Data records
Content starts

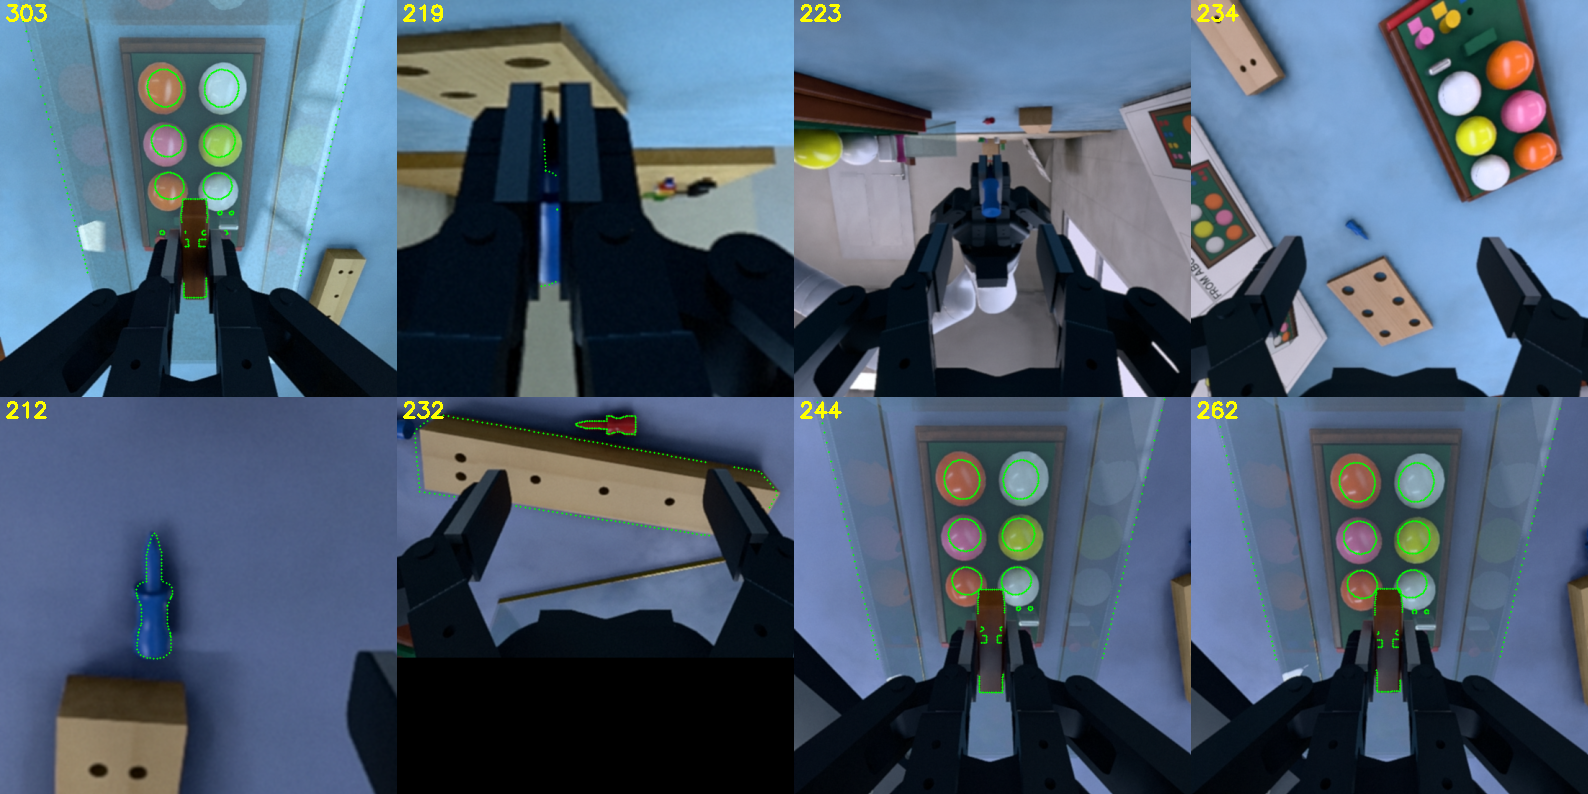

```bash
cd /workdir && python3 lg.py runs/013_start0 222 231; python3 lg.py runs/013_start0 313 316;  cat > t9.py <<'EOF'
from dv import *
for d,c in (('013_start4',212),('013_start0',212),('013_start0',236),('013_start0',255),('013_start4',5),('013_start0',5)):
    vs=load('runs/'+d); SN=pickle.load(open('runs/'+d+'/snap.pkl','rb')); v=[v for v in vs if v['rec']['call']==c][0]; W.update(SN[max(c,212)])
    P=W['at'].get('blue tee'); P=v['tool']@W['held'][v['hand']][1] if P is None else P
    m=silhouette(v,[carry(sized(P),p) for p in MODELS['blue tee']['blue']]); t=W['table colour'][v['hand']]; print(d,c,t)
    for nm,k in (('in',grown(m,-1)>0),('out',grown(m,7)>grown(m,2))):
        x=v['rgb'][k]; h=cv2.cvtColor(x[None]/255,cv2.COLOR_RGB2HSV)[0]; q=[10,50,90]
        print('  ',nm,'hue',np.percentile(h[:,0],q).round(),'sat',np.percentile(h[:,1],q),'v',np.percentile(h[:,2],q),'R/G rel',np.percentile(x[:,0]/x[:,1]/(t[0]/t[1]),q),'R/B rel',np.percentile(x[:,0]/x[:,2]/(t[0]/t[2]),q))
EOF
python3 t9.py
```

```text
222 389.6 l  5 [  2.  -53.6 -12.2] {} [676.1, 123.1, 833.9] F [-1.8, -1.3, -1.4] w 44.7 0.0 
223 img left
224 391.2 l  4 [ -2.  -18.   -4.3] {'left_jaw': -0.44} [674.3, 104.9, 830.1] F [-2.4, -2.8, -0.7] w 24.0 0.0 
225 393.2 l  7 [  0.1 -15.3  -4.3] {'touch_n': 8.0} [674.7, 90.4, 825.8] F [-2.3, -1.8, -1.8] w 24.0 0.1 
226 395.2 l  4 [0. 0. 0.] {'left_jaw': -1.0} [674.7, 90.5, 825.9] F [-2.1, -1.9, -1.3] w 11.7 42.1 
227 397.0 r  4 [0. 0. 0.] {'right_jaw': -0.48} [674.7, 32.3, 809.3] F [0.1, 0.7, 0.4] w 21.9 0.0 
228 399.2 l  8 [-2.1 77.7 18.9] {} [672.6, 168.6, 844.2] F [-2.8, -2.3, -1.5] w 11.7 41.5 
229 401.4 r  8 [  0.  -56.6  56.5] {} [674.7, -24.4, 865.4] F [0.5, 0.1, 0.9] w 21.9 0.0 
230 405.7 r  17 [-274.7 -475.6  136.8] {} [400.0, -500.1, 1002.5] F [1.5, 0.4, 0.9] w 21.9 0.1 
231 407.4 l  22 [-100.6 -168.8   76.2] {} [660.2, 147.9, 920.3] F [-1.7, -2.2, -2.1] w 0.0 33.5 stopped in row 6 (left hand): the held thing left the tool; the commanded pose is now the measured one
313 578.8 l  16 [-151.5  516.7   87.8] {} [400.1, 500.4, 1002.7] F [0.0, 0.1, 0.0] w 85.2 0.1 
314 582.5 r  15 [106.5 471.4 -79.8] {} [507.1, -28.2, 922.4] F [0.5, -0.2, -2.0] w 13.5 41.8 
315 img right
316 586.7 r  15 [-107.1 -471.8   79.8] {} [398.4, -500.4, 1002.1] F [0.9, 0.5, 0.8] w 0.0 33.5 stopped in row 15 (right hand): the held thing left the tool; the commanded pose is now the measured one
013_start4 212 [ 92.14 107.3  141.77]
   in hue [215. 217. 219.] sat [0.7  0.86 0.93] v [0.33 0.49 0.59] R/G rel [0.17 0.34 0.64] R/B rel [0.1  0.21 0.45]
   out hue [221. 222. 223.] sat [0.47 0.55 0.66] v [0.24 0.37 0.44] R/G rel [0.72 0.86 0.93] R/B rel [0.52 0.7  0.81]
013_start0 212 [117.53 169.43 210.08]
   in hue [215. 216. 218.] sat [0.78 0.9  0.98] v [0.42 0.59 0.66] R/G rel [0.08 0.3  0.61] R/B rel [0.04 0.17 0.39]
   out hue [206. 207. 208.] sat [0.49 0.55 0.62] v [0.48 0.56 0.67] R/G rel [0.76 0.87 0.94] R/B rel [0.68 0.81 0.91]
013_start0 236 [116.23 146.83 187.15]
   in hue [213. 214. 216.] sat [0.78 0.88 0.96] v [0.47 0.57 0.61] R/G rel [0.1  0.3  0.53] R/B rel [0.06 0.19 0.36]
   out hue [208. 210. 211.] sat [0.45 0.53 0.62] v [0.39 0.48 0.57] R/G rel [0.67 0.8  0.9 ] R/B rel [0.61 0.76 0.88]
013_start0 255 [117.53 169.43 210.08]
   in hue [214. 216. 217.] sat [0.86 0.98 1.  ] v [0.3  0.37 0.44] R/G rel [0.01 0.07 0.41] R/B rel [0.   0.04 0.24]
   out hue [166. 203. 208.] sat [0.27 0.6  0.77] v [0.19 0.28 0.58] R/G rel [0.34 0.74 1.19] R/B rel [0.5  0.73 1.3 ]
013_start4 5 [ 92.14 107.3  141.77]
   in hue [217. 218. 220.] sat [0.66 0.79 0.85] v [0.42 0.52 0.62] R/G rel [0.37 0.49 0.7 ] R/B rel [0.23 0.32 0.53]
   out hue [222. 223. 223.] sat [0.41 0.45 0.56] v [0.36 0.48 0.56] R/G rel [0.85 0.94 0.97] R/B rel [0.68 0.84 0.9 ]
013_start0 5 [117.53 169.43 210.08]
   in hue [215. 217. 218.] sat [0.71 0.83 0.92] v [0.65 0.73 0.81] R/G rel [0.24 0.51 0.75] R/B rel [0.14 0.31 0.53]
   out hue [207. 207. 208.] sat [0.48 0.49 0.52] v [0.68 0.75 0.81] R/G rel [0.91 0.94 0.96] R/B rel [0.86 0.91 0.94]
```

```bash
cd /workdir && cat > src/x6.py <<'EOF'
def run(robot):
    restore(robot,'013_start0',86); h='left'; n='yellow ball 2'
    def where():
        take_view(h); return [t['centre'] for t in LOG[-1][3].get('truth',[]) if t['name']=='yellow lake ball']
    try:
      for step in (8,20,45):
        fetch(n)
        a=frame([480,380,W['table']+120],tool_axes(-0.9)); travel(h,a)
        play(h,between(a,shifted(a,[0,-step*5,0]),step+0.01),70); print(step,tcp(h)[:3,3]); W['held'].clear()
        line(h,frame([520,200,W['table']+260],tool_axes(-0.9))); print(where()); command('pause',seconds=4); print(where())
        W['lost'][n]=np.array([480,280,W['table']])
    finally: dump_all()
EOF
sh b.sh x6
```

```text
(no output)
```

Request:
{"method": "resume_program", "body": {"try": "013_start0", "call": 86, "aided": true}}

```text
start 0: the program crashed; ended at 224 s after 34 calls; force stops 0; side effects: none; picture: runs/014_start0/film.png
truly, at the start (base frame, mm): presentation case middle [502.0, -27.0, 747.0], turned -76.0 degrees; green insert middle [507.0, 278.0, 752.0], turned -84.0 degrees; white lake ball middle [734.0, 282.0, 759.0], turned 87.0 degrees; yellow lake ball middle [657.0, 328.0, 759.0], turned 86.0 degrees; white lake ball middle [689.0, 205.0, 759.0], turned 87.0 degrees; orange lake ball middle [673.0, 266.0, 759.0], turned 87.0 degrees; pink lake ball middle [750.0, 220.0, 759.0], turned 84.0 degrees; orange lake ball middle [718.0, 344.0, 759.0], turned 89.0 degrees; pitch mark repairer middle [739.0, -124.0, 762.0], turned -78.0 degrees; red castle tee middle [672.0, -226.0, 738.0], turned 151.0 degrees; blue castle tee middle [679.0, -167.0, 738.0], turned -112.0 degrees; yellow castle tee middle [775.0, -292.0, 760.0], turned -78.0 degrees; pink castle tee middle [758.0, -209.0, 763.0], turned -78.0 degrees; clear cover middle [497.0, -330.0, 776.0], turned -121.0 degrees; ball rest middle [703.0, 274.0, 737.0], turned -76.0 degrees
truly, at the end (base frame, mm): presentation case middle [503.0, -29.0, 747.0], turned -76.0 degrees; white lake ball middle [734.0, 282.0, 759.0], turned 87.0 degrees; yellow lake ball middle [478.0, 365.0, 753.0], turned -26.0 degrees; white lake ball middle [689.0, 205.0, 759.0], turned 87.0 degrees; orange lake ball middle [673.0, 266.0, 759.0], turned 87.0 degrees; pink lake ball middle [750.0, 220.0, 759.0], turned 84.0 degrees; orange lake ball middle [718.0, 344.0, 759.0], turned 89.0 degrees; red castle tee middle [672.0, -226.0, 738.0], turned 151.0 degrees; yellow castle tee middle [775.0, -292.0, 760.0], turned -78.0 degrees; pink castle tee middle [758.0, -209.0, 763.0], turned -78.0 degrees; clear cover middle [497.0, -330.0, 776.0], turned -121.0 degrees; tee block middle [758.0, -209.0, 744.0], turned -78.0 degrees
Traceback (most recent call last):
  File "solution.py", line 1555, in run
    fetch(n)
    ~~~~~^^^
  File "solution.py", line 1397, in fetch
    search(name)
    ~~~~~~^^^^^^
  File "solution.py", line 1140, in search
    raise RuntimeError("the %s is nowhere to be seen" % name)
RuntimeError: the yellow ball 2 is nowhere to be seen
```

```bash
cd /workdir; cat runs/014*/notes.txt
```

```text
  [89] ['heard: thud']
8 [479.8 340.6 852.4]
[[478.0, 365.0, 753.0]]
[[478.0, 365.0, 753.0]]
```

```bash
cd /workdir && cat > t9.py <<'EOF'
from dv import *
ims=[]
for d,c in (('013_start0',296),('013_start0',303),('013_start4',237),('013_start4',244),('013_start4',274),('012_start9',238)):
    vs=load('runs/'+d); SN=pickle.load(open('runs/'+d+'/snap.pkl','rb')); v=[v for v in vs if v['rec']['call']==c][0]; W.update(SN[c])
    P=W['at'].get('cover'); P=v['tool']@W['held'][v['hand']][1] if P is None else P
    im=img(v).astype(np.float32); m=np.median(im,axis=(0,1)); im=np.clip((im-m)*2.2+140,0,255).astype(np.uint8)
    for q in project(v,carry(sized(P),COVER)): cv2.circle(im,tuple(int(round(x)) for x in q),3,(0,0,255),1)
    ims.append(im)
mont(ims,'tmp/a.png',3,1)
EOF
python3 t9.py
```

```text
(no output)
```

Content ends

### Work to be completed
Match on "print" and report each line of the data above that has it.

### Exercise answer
    m=silhouette(v,[carry(sized(P),p) for p in MODELS['blue tee']['blue']]); t=W['table colour'][v['hand']]; print(d,c,t)
        print('  ',nm,'hue',np.percentile(h[:,0],q).round(),'sat',np.percentile(h[:,1],q),'v',np.percentile(h[:,2],q),'R/G rel',np.percentile(x[:,0]/x[:,1]/(t[0]/t[1]),q),'R/B rel',np.percentile(x[:,0]/x[:,2]/(t[0]/t[2]),q))
        play(h,between(a,shifted(a,[0,-step*5,0]),step+0.01),70); print(step,tcp(h)[:3,3]); W['held'].clear()
        line(h,frame([520,200,W['table']+260],tool_axes(-0.9))); print(where()); command('pause',seconds=4); print(where())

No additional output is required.